Belligerent gentlemen grew queasy. And many ladies took a spell, half-hysteric, half-claustrophobic, fainted away, and could be revived only with the most pungent smelling salts of clove oil, ammonia, and camphor.

Under such conditions, it was really not at all astonishing that the Persian chimes at the door of Giuseppe Baldini’s shop rang and the silver herons spewed less and less frequently.

Ten

CHENIER!” BALDINI cried from behind the counter where for hours he had stood rigid as a pillar, staring at the door. “Put on your wig!” And out from among the kegs of olive oil and dangling Bayonne hams appeared Chenier-Baldini’s assistant, somewhat younger than the latter, but already an old man himself-and moved toward the elegant front of the shop. He pulled his wig from his coat pocket and shoved it on his head. “Are you going out, Monsieur Baldini?”
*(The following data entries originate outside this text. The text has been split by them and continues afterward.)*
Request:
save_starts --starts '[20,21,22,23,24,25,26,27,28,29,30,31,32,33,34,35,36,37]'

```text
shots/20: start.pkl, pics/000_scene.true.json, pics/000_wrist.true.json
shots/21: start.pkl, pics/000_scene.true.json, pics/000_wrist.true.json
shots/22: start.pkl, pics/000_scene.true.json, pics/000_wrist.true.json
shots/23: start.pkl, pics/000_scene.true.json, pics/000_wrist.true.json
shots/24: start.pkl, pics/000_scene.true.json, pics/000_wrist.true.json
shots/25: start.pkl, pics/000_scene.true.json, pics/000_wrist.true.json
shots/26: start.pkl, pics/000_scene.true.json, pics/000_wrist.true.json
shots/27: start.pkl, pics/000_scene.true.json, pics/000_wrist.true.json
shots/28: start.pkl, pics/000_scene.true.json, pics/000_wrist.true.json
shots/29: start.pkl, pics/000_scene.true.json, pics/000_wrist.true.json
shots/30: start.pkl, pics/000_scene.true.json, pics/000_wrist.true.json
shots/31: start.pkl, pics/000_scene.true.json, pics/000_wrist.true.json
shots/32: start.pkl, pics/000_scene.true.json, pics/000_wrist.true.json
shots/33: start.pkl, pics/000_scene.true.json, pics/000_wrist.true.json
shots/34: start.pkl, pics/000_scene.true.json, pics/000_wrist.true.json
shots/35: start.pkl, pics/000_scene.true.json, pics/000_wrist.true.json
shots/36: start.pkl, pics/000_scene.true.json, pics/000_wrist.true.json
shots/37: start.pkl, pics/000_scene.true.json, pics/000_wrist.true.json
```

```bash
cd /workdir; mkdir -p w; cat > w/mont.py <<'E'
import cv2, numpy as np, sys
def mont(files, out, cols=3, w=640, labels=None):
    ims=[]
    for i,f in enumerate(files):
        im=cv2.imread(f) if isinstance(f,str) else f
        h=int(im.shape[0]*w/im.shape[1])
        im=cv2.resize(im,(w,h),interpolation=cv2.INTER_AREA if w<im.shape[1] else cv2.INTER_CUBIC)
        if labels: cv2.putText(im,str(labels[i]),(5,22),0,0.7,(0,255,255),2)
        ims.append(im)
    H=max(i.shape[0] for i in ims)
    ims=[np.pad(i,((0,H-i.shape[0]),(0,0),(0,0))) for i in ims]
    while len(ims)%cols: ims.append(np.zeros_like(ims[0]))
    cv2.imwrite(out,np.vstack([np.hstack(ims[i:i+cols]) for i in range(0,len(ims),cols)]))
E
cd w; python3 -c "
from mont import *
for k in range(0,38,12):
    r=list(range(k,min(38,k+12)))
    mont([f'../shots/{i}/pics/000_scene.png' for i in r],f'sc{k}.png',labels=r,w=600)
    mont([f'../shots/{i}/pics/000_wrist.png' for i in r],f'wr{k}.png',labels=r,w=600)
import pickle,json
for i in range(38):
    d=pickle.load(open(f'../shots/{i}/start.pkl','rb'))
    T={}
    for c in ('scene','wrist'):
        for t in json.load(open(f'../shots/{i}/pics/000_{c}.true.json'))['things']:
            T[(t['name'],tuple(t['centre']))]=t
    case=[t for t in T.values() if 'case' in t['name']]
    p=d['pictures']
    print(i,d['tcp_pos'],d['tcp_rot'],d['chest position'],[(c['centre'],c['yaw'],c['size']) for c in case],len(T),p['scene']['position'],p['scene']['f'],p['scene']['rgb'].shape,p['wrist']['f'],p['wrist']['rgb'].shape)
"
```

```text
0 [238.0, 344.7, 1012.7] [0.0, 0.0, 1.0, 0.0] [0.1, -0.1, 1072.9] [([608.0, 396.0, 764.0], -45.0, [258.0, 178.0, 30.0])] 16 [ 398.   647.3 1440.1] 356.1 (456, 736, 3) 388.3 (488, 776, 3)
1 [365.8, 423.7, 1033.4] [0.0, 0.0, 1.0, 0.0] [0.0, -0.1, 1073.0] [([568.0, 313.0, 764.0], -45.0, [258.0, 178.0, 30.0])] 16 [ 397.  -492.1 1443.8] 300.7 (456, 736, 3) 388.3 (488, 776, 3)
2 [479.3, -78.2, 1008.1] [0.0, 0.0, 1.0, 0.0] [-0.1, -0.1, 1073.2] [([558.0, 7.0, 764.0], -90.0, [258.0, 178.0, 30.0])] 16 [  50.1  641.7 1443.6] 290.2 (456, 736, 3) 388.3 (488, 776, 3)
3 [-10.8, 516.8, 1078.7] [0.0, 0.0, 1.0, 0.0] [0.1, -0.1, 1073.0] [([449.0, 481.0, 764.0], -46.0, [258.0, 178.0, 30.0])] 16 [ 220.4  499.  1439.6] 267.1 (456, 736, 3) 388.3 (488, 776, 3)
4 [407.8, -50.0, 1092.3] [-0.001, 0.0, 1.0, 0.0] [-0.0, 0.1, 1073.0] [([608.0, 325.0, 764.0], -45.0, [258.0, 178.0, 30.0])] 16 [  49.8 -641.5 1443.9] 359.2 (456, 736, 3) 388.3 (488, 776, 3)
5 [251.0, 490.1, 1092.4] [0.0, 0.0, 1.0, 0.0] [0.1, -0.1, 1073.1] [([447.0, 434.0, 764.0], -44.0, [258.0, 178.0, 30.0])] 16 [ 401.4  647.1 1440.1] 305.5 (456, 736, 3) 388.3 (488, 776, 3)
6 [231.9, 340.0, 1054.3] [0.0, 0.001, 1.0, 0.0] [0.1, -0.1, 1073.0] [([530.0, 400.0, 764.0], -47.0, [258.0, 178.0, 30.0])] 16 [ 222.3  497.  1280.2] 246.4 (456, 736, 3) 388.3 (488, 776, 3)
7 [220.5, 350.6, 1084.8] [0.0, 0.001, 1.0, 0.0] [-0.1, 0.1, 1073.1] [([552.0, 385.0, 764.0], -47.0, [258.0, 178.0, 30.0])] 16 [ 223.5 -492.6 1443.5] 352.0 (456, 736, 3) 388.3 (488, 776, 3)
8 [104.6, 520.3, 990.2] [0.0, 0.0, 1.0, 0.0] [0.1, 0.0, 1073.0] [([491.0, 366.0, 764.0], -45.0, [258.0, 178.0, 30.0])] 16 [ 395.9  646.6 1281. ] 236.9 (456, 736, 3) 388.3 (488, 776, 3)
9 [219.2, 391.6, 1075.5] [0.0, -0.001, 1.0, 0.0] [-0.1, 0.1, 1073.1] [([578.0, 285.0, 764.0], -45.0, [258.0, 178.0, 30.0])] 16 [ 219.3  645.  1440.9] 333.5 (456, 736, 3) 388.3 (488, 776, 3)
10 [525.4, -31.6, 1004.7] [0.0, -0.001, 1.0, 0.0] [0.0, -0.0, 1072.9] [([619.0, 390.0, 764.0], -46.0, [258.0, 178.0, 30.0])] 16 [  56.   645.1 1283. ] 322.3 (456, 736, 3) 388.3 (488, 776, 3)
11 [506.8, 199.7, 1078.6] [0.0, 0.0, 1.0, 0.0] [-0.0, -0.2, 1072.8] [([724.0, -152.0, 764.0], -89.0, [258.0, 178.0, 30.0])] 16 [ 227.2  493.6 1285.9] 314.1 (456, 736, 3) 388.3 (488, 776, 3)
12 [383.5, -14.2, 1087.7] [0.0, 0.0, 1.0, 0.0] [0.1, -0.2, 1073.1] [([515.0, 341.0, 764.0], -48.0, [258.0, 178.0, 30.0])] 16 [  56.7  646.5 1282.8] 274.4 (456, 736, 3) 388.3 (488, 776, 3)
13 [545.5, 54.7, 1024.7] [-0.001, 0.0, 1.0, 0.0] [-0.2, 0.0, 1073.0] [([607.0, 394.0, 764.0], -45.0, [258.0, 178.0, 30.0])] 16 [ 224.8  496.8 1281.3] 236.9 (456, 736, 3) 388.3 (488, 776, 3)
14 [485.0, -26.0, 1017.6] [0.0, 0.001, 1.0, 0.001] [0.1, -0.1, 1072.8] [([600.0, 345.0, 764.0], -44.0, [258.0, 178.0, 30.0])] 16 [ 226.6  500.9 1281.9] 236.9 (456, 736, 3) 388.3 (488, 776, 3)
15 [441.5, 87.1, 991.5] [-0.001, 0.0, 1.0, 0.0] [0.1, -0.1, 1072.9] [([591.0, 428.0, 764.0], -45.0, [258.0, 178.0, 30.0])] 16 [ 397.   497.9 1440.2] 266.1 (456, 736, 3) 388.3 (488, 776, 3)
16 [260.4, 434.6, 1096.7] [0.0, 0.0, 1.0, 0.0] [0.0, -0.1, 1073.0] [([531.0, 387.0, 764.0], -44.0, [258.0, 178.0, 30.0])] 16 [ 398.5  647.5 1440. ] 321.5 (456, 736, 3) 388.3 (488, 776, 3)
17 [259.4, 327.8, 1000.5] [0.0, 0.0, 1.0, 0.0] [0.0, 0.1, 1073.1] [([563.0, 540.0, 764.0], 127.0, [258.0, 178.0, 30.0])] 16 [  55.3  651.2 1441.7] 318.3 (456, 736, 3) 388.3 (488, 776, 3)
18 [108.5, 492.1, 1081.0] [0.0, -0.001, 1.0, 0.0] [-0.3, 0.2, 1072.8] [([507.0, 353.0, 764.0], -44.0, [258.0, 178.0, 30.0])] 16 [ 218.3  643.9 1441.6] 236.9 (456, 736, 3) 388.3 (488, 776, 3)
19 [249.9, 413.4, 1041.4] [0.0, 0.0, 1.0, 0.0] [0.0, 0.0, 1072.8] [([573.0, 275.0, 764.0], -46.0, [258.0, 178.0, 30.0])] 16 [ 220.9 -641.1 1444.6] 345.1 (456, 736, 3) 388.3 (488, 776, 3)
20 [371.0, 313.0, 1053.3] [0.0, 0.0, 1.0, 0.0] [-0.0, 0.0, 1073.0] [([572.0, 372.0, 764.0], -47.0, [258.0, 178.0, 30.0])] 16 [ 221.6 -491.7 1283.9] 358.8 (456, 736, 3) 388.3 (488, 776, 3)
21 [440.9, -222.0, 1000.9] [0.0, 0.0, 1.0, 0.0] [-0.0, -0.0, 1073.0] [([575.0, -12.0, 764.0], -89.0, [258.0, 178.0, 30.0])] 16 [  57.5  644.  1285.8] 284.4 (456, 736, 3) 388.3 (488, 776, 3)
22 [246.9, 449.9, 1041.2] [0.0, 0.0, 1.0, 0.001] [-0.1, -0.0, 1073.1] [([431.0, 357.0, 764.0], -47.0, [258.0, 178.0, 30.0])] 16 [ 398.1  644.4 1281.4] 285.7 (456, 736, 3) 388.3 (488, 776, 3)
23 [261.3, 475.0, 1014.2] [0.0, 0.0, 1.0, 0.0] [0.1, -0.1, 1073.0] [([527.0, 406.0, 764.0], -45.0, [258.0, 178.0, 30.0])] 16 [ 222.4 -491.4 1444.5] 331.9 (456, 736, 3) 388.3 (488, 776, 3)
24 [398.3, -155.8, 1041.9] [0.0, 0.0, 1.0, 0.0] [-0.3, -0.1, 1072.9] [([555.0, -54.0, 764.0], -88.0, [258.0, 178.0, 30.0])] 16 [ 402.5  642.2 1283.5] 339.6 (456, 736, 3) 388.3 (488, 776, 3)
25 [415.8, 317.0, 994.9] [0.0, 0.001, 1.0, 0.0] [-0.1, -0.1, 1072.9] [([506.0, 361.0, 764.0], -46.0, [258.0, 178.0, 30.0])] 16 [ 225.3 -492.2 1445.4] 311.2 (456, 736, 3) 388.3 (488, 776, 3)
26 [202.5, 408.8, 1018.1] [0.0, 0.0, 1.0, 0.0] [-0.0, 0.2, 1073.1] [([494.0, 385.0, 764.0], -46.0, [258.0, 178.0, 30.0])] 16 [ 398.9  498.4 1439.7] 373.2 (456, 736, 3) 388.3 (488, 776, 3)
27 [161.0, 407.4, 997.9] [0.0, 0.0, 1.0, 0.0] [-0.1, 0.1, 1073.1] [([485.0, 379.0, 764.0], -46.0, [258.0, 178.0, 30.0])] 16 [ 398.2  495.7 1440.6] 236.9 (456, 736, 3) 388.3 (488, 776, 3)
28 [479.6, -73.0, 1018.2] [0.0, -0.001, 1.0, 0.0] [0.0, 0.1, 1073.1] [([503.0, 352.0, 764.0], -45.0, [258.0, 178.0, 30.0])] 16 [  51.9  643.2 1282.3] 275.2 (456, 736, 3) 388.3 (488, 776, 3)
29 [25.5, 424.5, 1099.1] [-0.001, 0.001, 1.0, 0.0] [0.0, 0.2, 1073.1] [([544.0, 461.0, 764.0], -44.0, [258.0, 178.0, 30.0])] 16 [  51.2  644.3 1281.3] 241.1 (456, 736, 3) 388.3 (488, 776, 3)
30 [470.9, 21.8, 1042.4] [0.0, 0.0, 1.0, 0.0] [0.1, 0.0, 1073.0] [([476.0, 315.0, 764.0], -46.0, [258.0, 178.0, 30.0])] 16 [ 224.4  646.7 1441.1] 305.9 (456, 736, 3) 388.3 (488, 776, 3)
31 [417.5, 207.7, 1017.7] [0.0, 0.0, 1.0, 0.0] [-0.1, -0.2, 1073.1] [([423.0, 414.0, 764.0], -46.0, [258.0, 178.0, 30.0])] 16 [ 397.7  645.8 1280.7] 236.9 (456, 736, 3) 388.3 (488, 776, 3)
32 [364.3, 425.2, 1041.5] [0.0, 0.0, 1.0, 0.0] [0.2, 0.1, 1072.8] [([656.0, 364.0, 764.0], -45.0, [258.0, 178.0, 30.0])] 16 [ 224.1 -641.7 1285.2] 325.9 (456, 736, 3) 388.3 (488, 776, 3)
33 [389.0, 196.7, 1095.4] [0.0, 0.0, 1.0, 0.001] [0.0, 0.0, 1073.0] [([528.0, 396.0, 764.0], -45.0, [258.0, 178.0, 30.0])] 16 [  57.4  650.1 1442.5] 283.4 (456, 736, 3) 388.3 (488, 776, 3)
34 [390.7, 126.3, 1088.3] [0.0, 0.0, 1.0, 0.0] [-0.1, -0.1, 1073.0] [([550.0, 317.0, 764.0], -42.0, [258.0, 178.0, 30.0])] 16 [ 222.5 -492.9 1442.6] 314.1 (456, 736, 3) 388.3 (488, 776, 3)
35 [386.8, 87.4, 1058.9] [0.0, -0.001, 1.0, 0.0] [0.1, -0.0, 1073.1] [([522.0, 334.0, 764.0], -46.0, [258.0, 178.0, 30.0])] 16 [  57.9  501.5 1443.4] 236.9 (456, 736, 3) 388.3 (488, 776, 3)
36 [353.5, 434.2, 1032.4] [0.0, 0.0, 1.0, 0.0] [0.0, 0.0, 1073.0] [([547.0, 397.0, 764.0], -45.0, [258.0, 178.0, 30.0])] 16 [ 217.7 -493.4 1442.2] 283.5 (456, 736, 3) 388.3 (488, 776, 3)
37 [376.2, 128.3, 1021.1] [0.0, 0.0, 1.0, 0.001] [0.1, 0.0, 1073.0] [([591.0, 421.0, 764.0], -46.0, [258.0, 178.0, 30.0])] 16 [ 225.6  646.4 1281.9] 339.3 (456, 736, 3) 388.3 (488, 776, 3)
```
“No,” said Baldini. “I shall retire to my study for a few hours, and I do not wish to be disturbed under any circumstances.”

“Ah, I see! You are creating a new perfume.”

BALDSNI: Correct. With which to impregnate a Spanish hide for Count Verhamont. He wants something like… like… I think he said it’s called Amor and Psyche, and comes he says from that… that bungler in the rue Saint-Andre-des-Arts, that… that…

CHENIER: Pelissier.

BALDINI: Yes. Indeed. That’s the bungler’s name. Amor and Psyche, by Pelissier.-Do you know it?”

CHENIER: Yes, yes. I do indeed. You can smell it everywhere these days. Smell it on every street corner. But if you ask me-nothing special! It most certainly can’t be compared in any way with what you will create, Monsieur Baldini.

BALDSNI: Naturally not.

CHENIER: It’s a terribly common scent, this Amor and Psyche.

BALDINI: Vulgar?

CHENIER: Totally vulgar, like everything from Pelissier. I believe it contains lime oil.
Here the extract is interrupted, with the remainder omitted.